A uniquely contemporary myth exists in boxing: To be one of the greats, so it goes, a fighter must choose one extreme of the likability spectrum – or at least allow it to be chosen for them. To take up permanent residence in the public consciousness – to put asses in seats – a fighter must tug at your heartstrings or burrow under your skin. The idea: Rile ’em up, one way or another. Fans require rooting interests, and they toe the lines that are most clearly drawn: marvel or monster. A-side or heel. Hero or villain.
And then there is Danny Garcia.
The former 140-pound champion is boxing’s ficus plant. He’s sort of nice to look at. Having him around beats buying a lava lamp or hanging a black velvet Elvis portrait or, say, paying attention to Adrien Broner. Garcia requires water and oxygen, so he is undeniably … there. But what, exactly, does he do?
By all rights, the 30-year-old former 140-pound champion should be a star. He is a born, bred and damned-if-I’d-live-anywhere-else Philadelphian.
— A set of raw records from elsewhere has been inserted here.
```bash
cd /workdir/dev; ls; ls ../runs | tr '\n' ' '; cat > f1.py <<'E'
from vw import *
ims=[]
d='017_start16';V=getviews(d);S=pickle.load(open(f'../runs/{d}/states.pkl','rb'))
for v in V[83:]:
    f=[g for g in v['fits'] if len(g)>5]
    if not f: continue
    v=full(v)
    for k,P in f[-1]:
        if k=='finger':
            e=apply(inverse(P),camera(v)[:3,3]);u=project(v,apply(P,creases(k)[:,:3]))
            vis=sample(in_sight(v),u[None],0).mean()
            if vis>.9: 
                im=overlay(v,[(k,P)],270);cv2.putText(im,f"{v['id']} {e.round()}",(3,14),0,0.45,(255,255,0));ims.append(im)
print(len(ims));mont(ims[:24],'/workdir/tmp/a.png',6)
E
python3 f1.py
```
He is of Puerto Rican descent, which carries its own currency in the sport. He fought and won each of his first 33 professional fights, adding the names – if not vanquishing the prime versions – of Erik Morales (twice), Amir Khan, Zab Judah, Lucas Matthysse, Lamont Peterson and Paulie Malignaggi to his hit list.
What Garcia has generally failed to do is move the needle. Instead, he slows pulses. Brings crowds, on a good night, no further than the middle of their seats. He has 20 knockouts in 34 wins (meh), a handful of lukewarm split and majority decisions, and not a single unimpeachable signature victory. He cedes too much of the spotlight to his daffy old man, talks shit like your little brother (poorly) and – I’ll try to put this delicately – shows a jarring affinity for Eyewear by Reuben Tishkoff.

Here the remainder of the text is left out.